In the lecture, we learned that the reinforcement learning framework allows an agent to learn the optimal sequence of choices in a given envrionment (optimal in the sense that the agent will gather the maximum amount of reward).

This framework is very powerful and could in principle learn many things (e.g. playing chess), even if this may often be impractical.

## What are environmental scenarios which this framework, as presented in the lecture, will never be able to learn? If you can think of a scenario, try to illustrate it with a simple example.

Reinforcement Learning (RL) is a simplistic - yet effective - framework which has its fair share of limitations. Let us examine some of them.

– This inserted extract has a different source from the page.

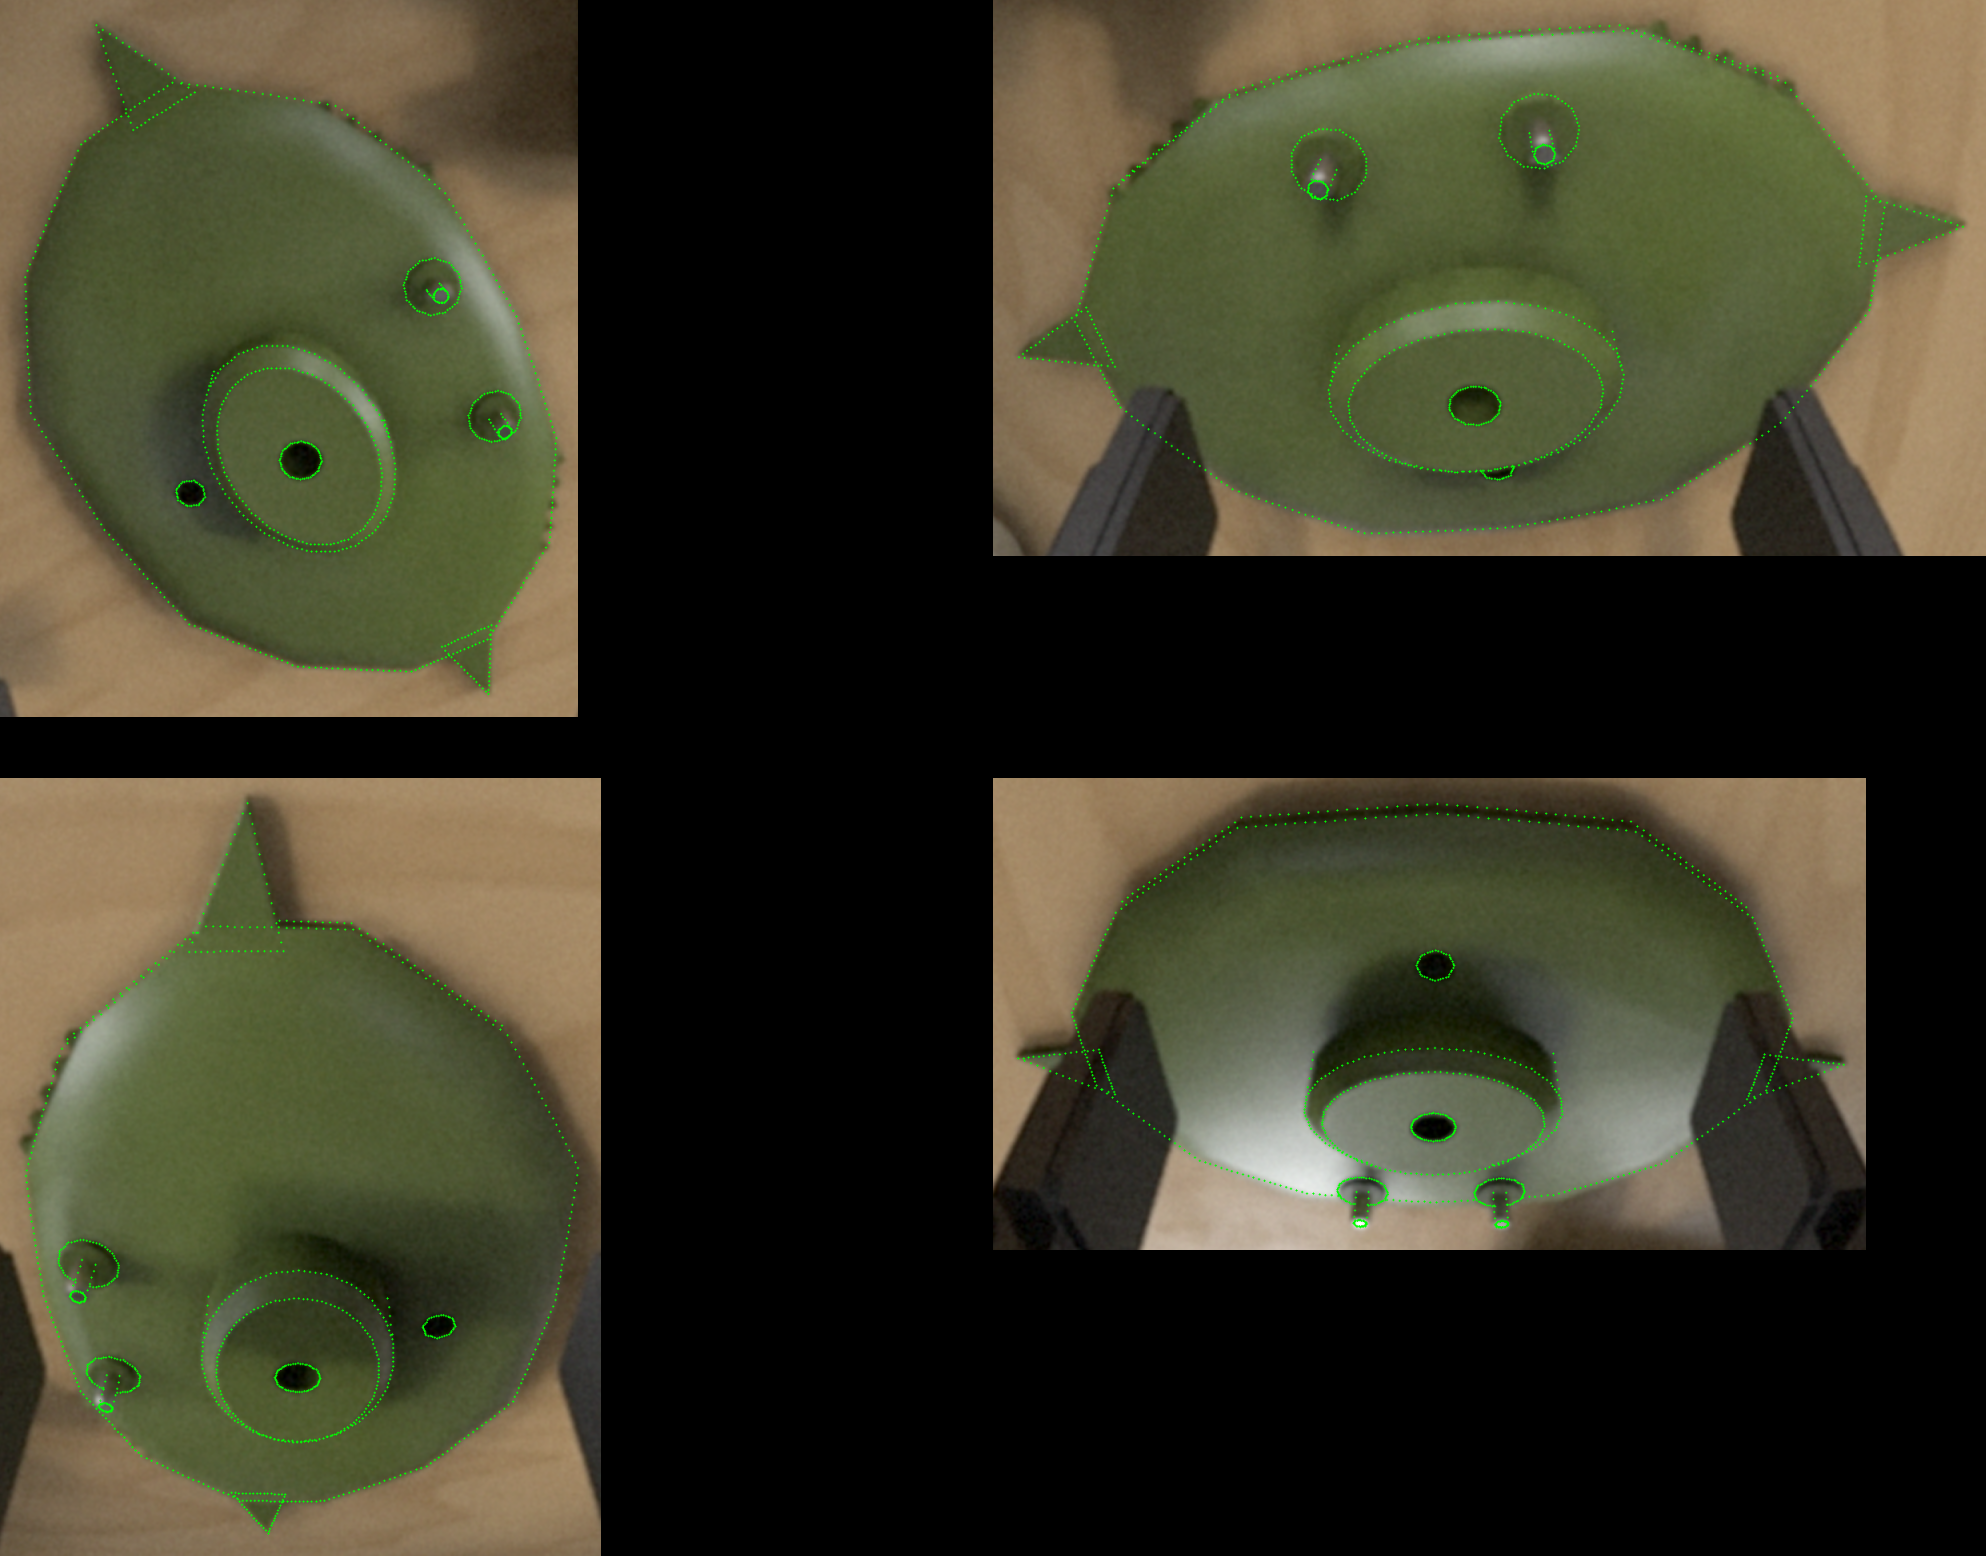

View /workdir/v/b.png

### Curse of dimensionality

One of the most obvious limitation is the curse of dimensionality, as we saw in class, which forces us to go from model-free learning to model-based one. The problem is that there’s no systematic or easy way to come up with a good model that will appropriately generalize: recall the chess linear model example mentioned in the course slides (slide 50), which can actually learn to play chess, but is very bad at doing so. The situation is even worse for the real world examples we deal with in neuroscience, which are far more complex and involve far more parameters than a board game, if we were to model them faithfully.

### Markovian/Memorylessness property

Another drawback of the RL framework is the Markovian/memorylessness assumption it is based upon: the next state depends only on the current state and taken action, which is a serious limitation. Indeed, there are countless examples where this assumption does not hold, especially whenever the next state may depend on all the previous taken actions/visited states.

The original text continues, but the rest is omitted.